Odbicie twarzy w lusterku starszego mężczyzny po czterdziestce ukazało, jak bardzo zaskoczyło go to pytanie. Był tylko zwykłym kierowcą, który nie ma nic do stracenia i pracował dla mafii. Zapewne takie pytanie z jego strony było nie na miejscu, ale zawsze warto popatrzeć na zmieszanie na czyjeś twarzy.

— Nie wiem, co ma Pan na myśli — odpowiedział szybko mężczyzna i zmienił bieg. — Ale tak, byłem. Miałem kiedyś żonę, ale ta mnie zostawiła jakieś dwa lata temu.

Czyli już poznał możliwą przyczynę, przez którą mężczyzna wylądował za kierownicą u nich. Zapewne należał do tych słabych i szybko poddających się ludzi. Rozstanie się z ukochaną mogło zranić go tak bardzo, że się stoczył. Mógł nawet stracić pracę i inne tego typu rzeczy, które traci staczający się człowiek.
Wystarczyło parę słów, a Shedo już wiedział znacznie więcej o swoim dzisiejszym kierowcy.

— Jakie to uczucie? — te pytanie padło z jego ust, zanim zdążył je przemyśleć. Skarcił się w myślach i zacisnął zęby, obawiając się reakcji tamtego.

— Niesamowite, proszę Pana. To jakby cały czas jeść swoją ulubioną potrawę, a ta nigdy się nie nudzi. Szczęście jakie się czuje na widok takiej osoby jest niesamowite. Wszystko jest wtedy inne i wydaje się lepsze. — Uśmiechnął się lekko w odbiciu. — Jeśli mogę spytać; co Panem w tym momencie kieruje?

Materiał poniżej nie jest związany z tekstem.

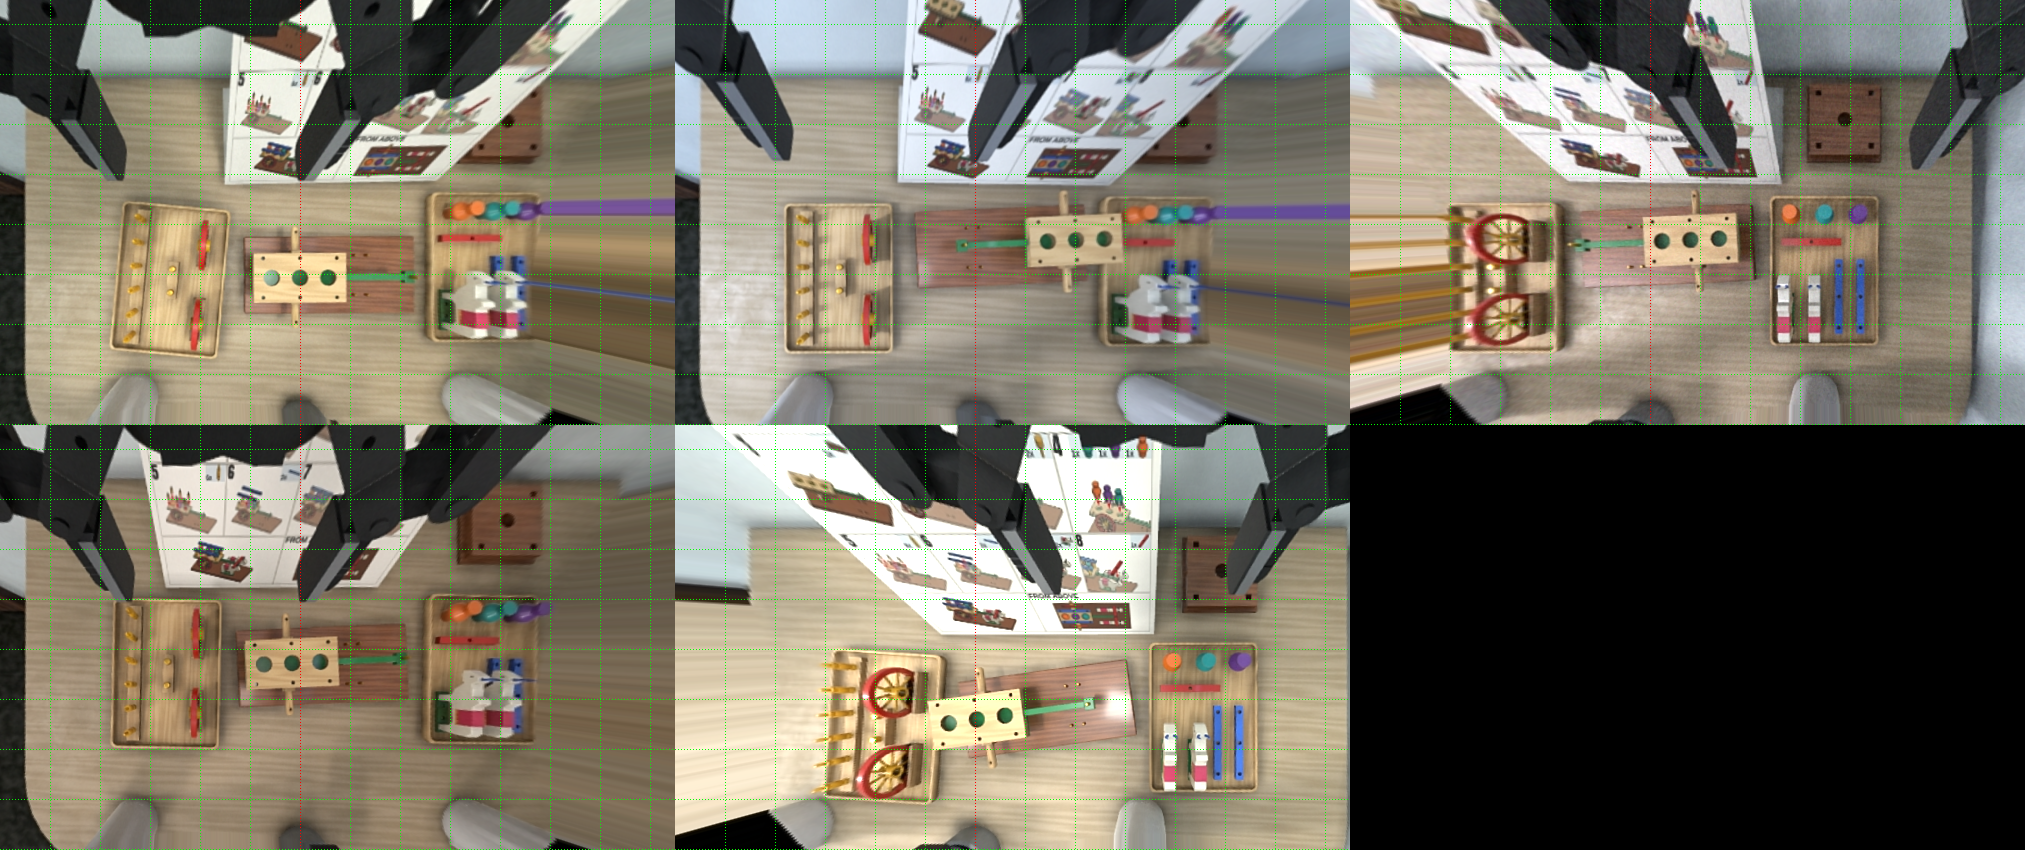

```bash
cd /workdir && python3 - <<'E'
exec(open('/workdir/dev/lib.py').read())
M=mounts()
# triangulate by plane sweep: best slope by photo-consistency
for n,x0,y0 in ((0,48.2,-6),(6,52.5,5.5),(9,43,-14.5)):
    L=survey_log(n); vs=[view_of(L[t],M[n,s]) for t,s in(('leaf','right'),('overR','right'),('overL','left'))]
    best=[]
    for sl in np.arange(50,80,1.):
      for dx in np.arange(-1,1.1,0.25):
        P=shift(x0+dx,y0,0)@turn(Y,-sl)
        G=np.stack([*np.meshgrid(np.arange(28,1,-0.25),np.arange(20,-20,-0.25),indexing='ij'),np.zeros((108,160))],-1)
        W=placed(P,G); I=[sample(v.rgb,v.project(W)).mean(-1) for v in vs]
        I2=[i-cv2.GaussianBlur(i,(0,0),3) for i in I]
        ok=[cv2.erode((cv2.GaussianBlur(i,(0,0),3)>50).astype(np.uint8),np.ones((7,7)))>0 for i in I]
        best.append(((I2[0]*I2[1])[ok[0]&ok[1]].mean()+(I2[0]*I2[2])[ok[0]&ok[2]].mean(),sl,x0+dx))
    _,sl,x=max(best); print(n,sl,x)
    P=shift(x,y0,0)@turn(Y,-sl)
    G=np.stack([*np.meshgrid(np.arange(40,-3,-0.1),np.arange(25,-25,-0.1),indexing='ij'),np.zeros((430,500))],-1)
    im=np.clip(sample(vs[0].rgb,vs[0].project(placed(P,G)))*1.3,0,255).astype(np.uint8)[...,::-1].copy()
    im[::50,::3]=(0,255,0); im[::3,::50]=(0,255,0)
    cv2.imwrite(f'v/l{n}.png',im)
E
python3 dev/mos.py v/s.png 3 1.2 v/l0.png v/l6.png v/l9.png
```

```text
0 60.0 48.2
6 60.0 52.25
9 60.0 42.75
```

— Zwykła ciekawość — mruknął tylko w odpowiedzi i odwrócił ponowie twarz w stronę szyby.

Kłamał, nawet całkowity idiota by to dojrzał. Jednak szofer nie był na tyle odważny, aby mu to wytknąć. Musiałby być skończonym głupcem, zarzucając mu kłamstwo otwarcie.
Nie obchodziło go, że może się wygadać i drwić z jego pytań. Nie takie rzeczy przeżył, więc opinia zwykłych leszczy nic dla niego nie znaczyła.

Jednak nie mógł wybić sobie z głowy myśli, że faktycznie nigdy nie miał doczynienia z miłością. Oczywiście miłością nie można nazwać przygód na jedną noc czy dwie i raczej nie chciałby tak tego nazywać. Według jego młodszej wersji miłość była całkowicie niepotrzebna w życiu jakie prowadził. Dlatego nigdy nie szukał drugiej połówki, może temu jest teraz tego wszystkiego taki ciekawy?
Ale jak to mówią, ciekawość to pierwszy stopień do piekła.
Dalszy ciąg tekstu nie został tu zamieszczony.